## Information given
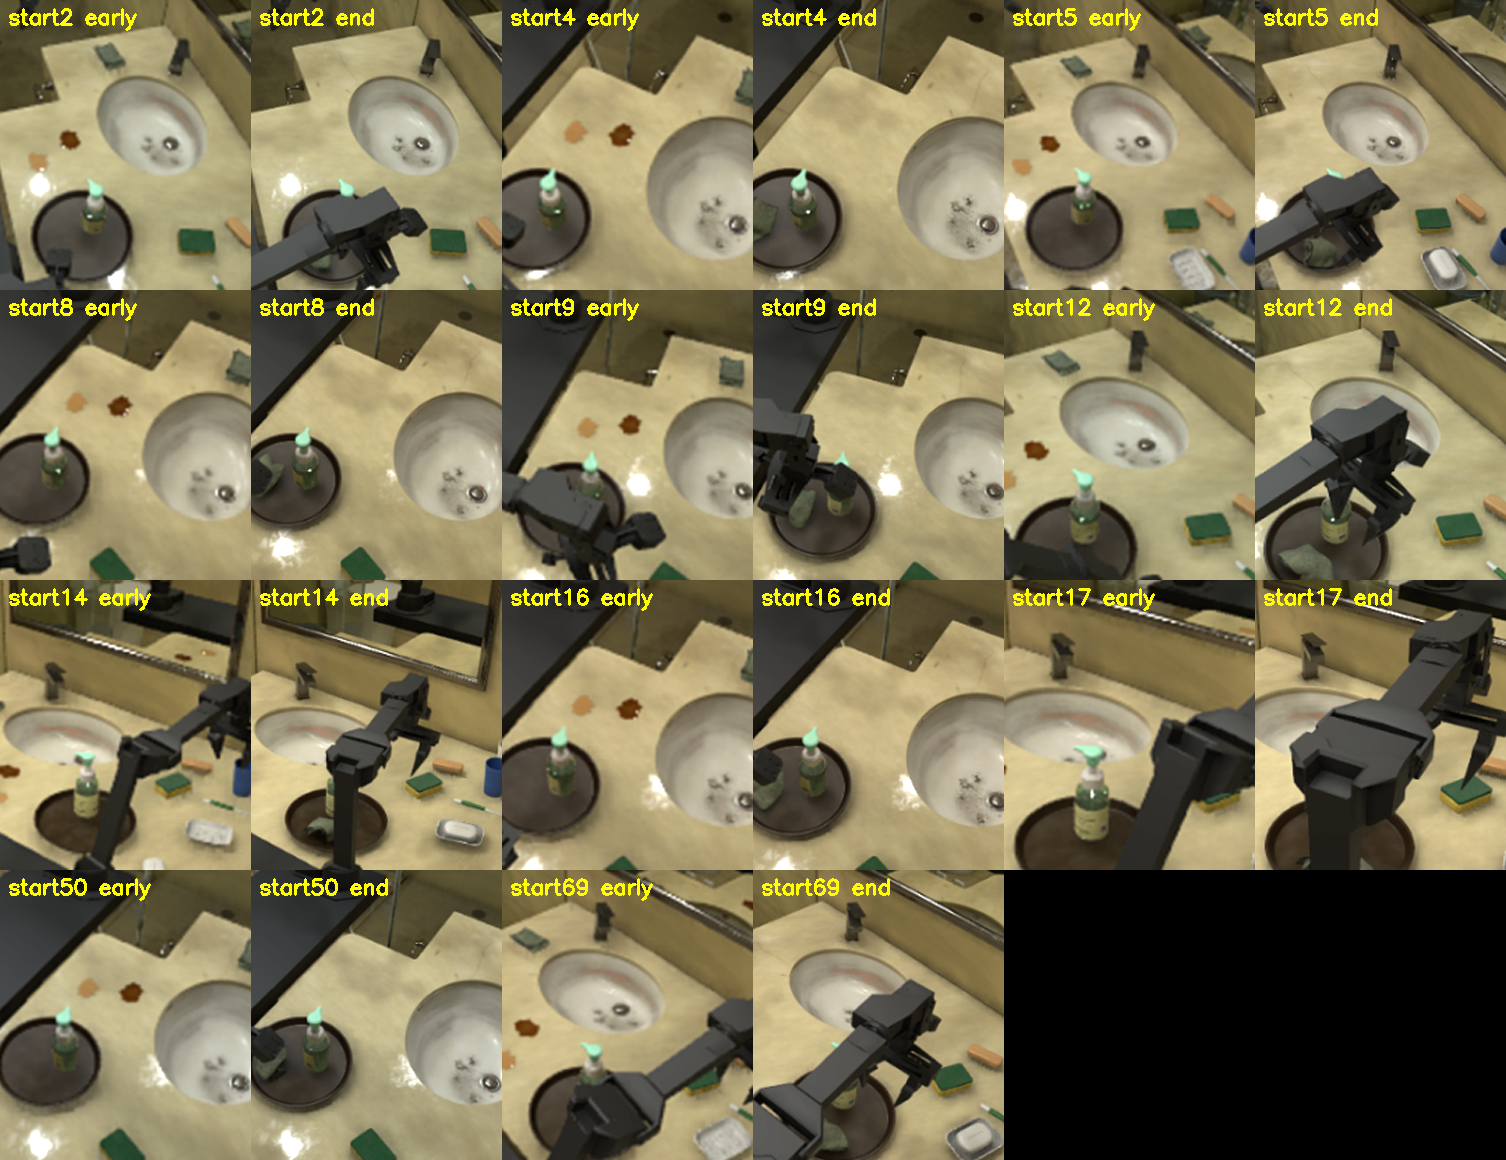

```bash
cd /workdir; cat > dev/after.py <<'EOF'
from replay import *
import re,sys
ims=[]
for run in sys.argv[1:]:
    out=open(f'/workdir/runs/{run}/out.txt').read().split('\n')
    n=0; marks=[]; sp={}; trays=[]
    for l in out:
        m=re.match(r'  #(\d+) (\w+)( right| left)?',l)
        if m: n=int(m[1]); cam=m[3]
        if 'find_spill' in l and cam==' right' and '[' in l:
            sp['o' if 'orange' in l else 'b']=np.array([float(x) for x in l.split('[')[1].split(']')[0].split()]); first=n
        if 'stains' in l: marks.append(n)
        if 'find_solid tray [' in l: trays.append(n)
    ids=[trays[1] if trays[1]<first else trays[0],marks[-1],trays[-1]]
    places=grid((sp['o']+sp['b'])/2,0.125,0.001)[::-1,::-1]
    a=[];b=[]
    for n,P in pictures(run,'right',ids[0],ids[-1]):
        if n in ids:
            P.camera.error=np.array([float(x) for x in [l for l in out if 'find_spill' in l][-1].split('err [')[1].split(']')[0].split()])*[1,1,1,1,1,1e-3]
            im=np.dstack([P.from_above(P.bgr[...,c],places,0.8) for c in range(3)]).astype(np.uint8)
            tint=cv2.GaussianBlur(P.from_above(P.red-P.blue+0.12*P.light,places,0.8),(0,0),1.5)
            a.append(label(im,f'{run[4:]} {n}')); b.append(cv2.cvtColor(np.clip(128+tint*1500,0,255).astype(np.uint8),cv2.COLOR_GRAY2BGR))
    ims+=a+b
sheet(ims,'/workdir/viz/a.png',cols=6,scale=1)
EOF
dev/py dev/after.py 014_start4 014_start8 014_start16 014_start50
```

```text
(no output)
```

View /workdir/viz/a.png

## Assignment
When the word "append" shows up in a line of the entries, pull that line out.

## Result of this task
        if 'stains' in l: marks.append(n)
        if 'find_solid tray [' in l: trays.append(n)
            a.append(label(im,f'{run[4:]} {n}')); b.append(cv2.cvtColor(np.clip(128+tint*1500,0,255).astype(np.uint8),cv2.COLOR_GRAY2BGR))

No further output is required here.